One layer of chocolate cake, one layer of cheesecake, one layer of the richest and smoothest Belgian chocolate you can imagine. All in a beautiful package and small portions, so you don’t over-eat (which I am telling you, you would – if you could).
I’m sorry I told you about this.
[ Gü After Dark chocolate and vanilla cheesecakes – 2 mini glasses – € 2,99 ]
Have you heard of Frank Schätzing? If you live in Germany, you surely have. In the US – maybe not so much. He’s a tremendously famous German author, born in Cologne. And so some of his books are actually set in Cologne. As you might imagine, I love reading stories that are set in a place I know and am still discovering myself.
I always falsely assumed he wrote science-fiction, and I dislike nothing more than science-fiction. However, when I went through my dad’s bookshelf one day – he owns thousands of books, most of which he’s read twice – I found a Schätzing crime novel (“Mordshunger”, 1996) that was witty and different.

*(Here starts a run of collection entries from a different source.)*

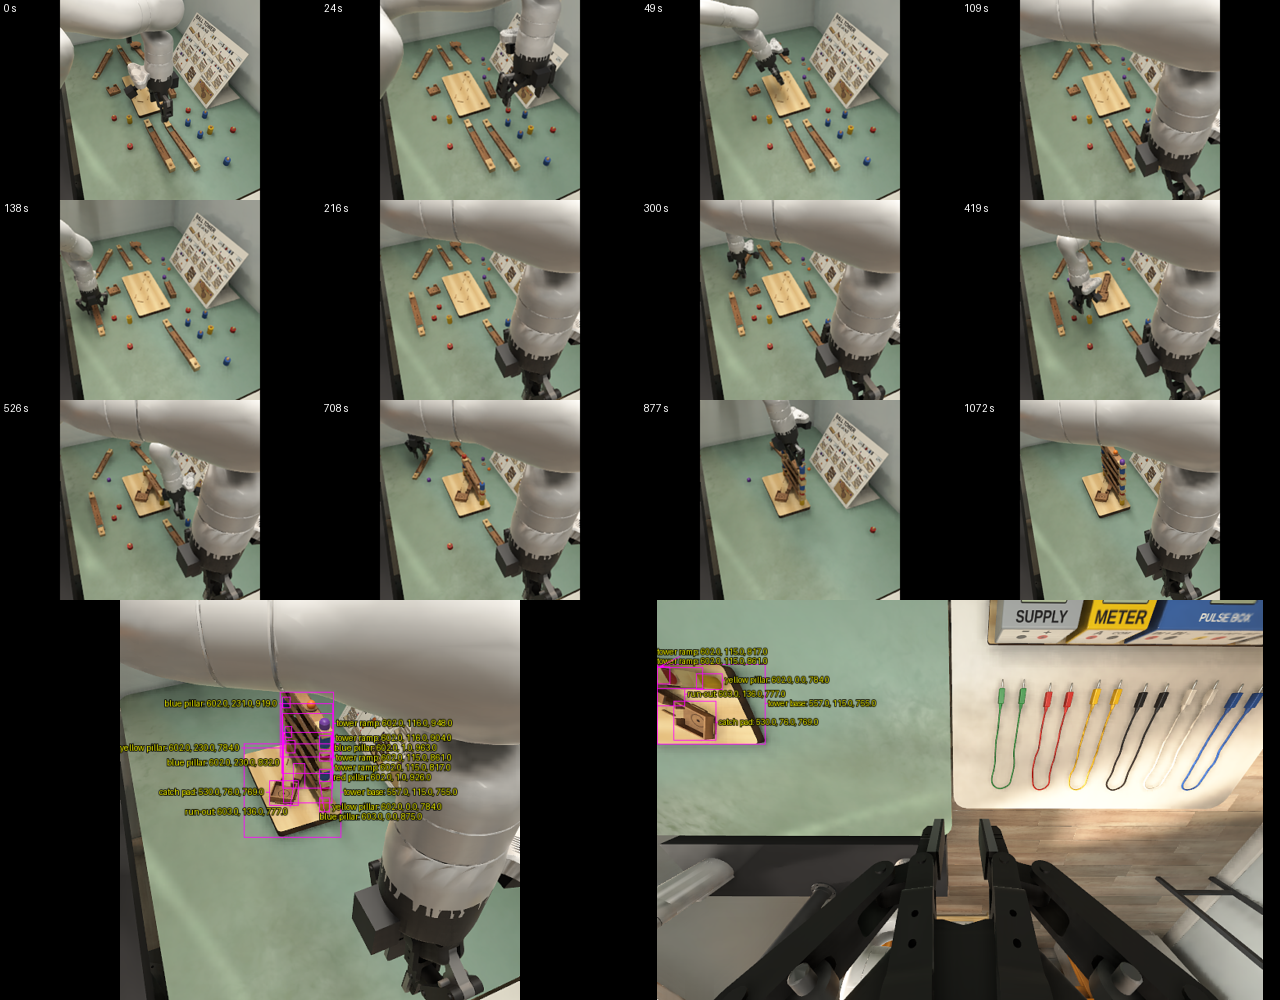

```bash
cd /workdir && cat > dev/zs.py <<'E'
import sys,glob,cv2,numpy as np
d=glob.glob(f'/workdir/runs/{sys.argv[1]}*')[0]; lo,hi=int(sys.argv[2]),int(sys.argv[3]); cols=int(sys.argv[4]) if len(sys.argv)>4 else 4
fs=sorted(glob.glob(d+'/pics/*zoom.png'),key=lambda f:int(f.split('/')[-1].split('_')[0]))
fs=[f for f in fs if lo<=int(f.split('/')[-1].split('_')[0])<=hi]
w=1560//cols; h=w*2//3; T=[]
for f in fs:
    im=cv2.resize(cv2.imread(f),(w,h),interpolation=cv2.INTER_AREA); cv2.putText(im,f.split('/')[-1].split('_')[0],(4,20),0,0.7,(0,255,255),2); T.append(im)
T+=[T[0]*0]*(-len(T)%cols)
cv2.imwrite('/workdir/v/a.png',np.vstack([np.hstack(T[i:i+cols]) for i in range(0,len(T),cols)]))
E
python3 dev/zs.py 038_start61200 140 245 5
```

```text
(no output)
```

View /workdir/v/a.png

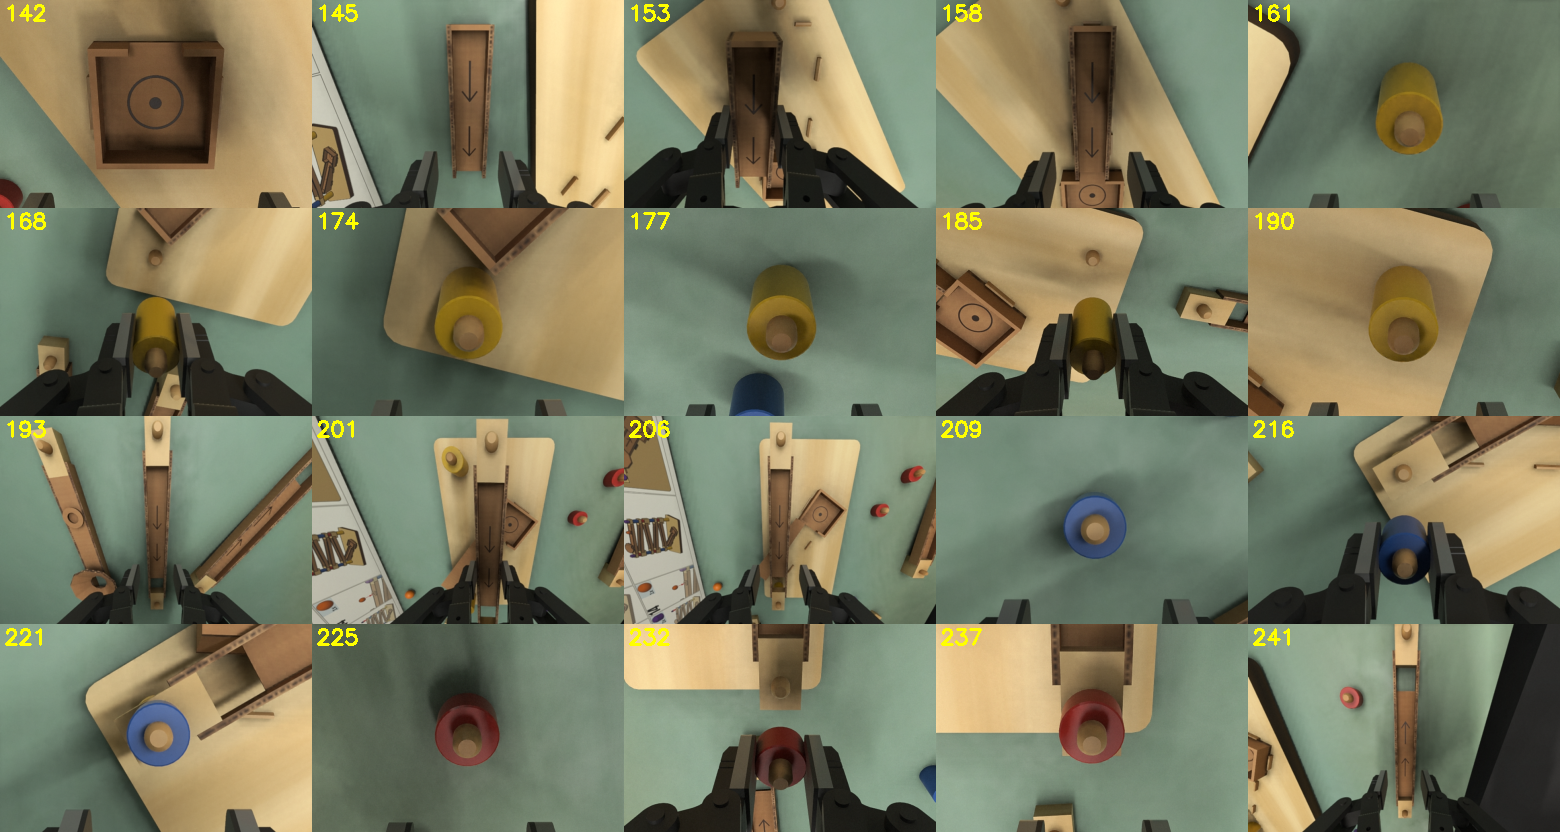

When I heard he also published a historic novel set in medieval Cologne, I had to buy it. That is how I found myself diving head first into “Tod und Teufel” around midnight last night. “Tod und Teufel” means death and the devil, by the way. The story plays out over four days only, September 10 through 14 in 1260. I love getting a glimpse into what life in Cologne looked like almost 800 years ago.
The first couple of chapters are so promising that I feel extremely comfortable recommending the book to you, even though I haven’t read it all the way through yet.